In English v. Mayor, etc. (Del. Err. & App.) 37 Atl. 158, the court say: ‘‘It is altogether too late in the development, both by legislation and elaborate judicial decisions, in states other than our own, of the general principles controlling local assessments for local improvements, for it to be necessary or proper for me to enter into a more elaborate or detailed review of the multitude of authorities sustaining the general propositions already laid down. It is well settled law (1) that the whole subject of taxing districts belongs to the legislature; (2) that the apportionment between the public and the local owners is within the power of the legislature; (3) that the legislature may fix upon the basis of apportionment between individuals. In fixing upon the basis of apportionment, the two methods between which a choice is commonly made in statutes providing for local assessments are: (1) An assessment made by assessors or commissioners appointed for the purpose under legislative authority, who are to view the estates, and levy the expense in proportion to the benefits which, in their opinion, the estates, respectively, will receive from the work proposed; (2) an assessment by some definite standard fixed upon by the legislature itself, and which is applied to estates by a measurement of length, quantity or value.” See, also, the very able opinion of Judge Sawyer in Emery v. Gas Co., 28 Cal. 345.

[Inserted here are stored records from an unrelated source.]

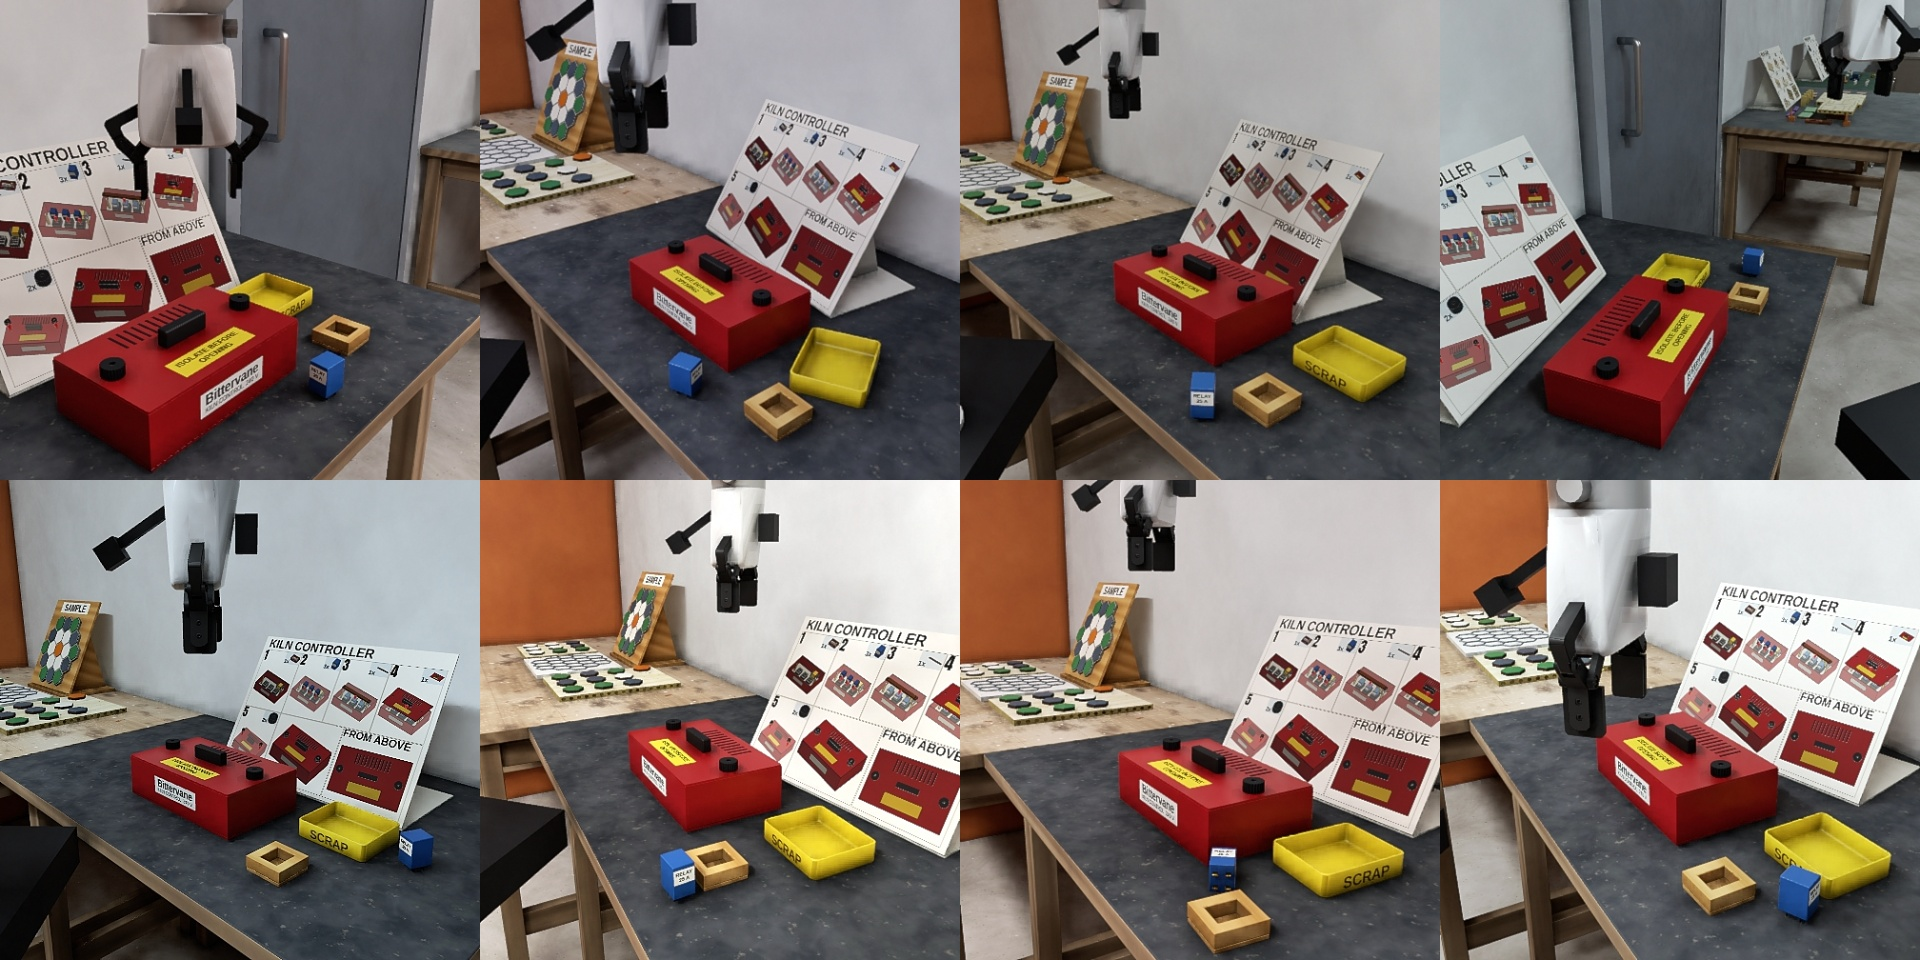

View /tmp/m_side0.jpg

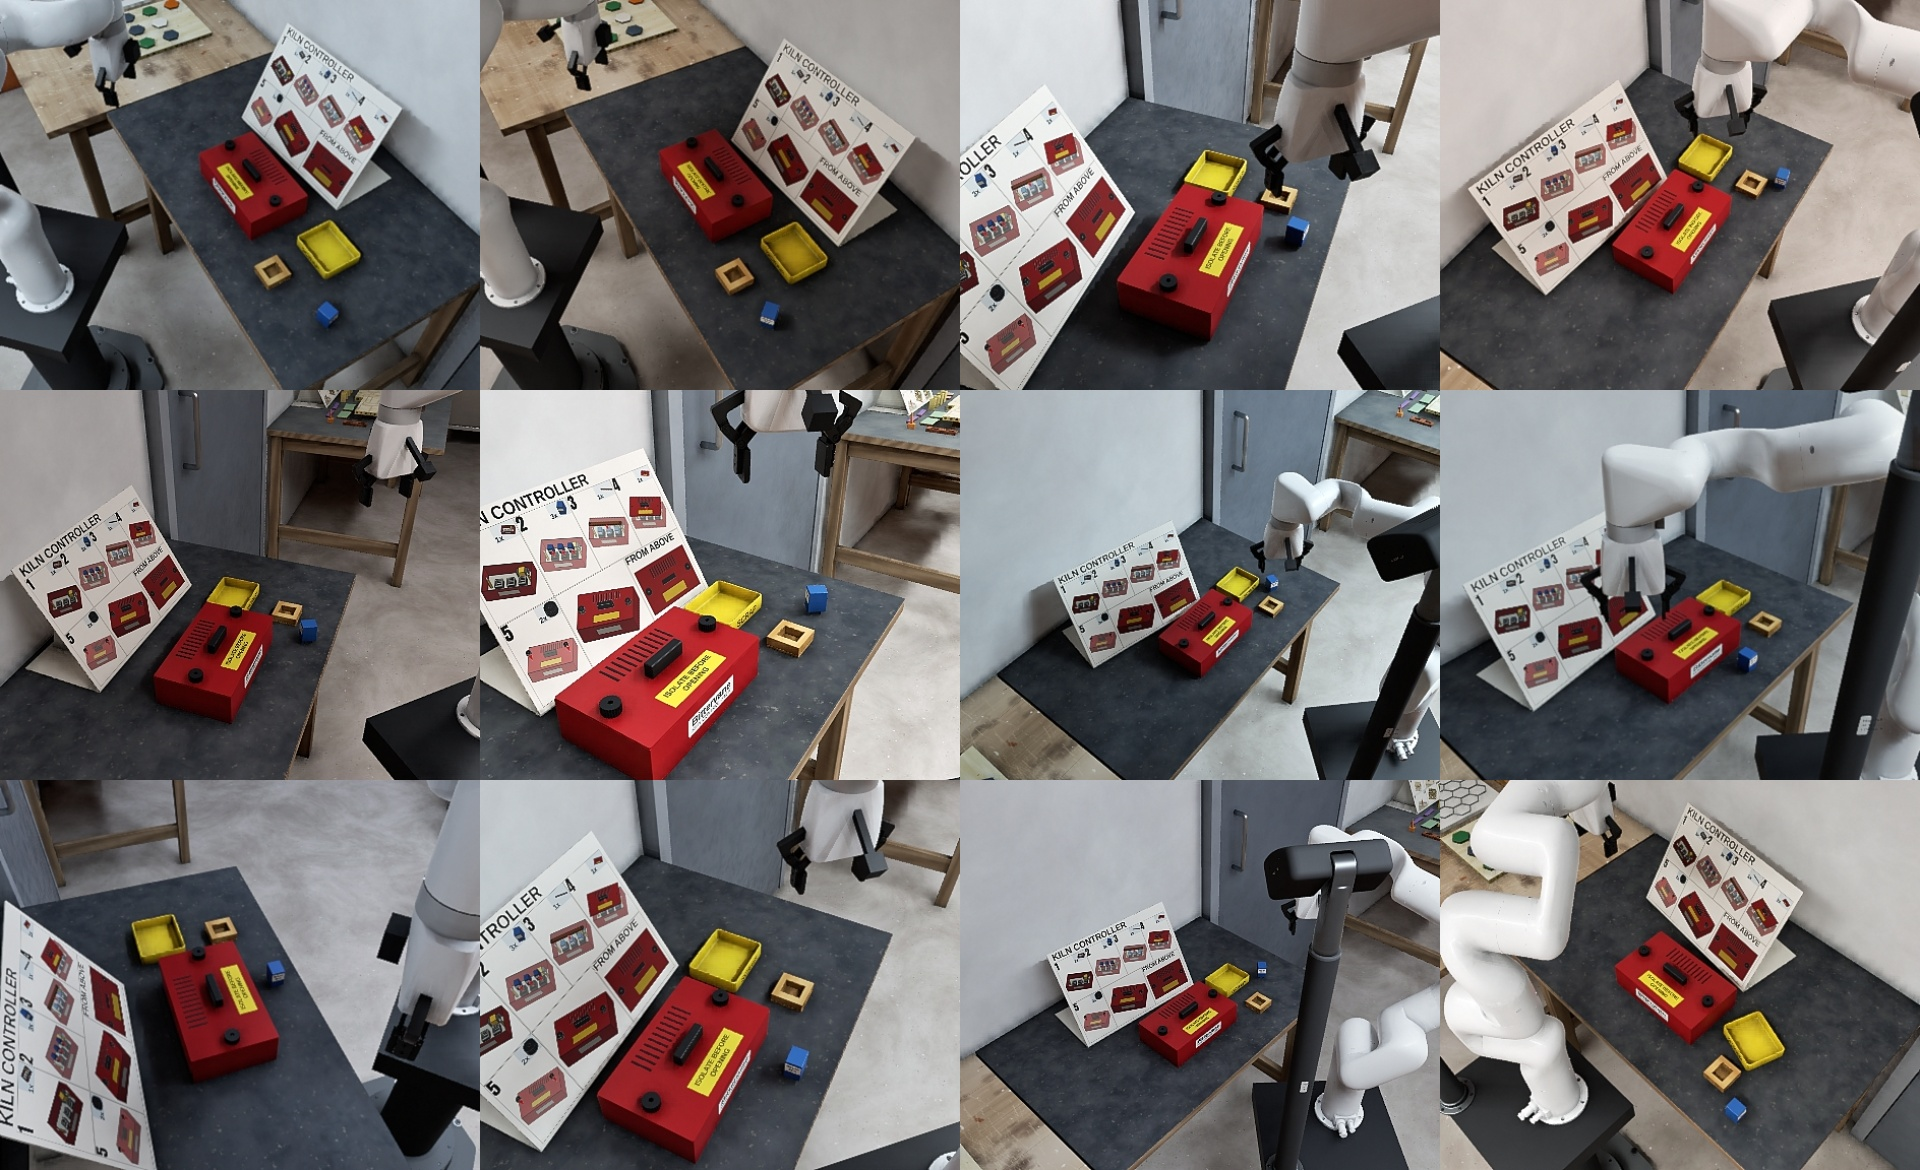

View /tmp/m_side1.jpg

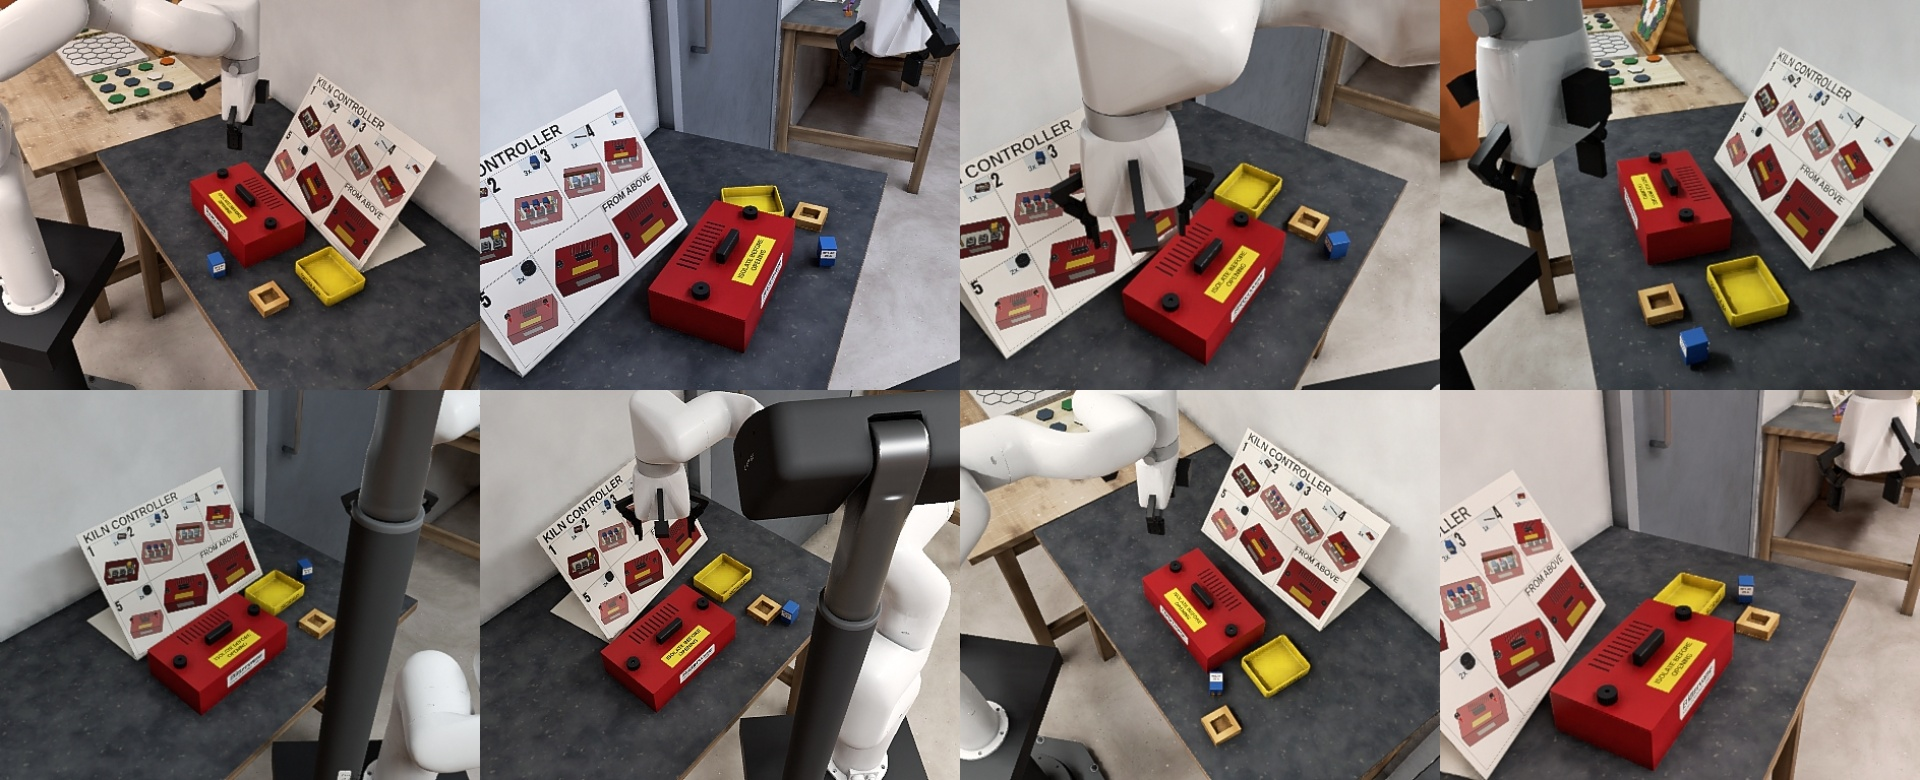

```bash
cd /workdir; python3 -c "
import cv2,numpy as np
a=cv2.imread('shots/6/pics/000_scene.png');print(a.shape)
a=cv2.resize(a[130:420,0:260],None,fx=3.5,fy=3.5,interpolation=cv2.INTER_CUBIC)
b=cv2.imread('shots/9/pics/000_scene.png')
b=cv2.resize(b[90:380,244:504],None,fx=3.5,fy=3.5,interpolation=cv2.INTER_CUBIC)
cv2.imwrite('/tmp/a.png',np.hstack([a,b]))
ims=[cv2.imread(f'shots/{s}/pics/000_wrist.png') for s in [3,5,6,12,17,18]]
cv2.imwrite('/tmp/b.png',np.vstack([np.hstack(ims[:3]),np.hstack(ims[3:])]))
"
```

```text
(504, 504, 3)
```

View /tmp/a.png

We do not desire to create the impression that under no circumstances can the courts review the exercise of the power of *670local assessment. Cases may arise in which it will appear that no honest effort has been made to exercise the discretion which resides in the lawmaking power, but that a purely arbitrary fiat has gone forth to seize the citizen’s property under the guise of the exercise of the taxing power. When such a case presents itself, we will not hesitate to protect the citizen against spoliation, whatever mask it may wear. See the reasoning of the court in Dorgan v. City of Boston, 12 Allen, 223, 237, 238. But against the consequences of the unwise exercise by the legislature of the discretion intrusted to it we are powerless to give relief. Many of the cases cited by counsel for plaintiff proceed on the principle that the courts may interfere when it is apparent that the legislature has not exerciced the taxing power at all, but has acted arbitrarily in determining by whom the burden of the cost of the local improvement shall be borne. See, for instance, Thomas v. Gain, 35 Mich. 155. That principle we fully recognize. But we do not consider it as applicable to the case at bar. Courts cannot interfere when the legislature has unwisely exercised the taxing power. It is only when it is apparent that no honest effort to exercise that power at all has been made that this can be'done. It is our option that the legislature could not have devised a more equitable system than the one here assailed. Manifestly, an apportionment according to value would have been more unjust. And the very rule of apportionment for which counsel for plaintiff contends, while theoretically more fair, is, when we consider the favoritism which is possible under it; the errors in judgment which are inevitable when the quantum of benefit to each parcel of land has to be determined; and that, after all, the figures represent only the rough guesses of men, — in a word, when we look at this rule in its practical workings, we find that it is no more likely, indeed not as much calculated, to produce a just distribution of the burden as the very one the legislature has prescribed.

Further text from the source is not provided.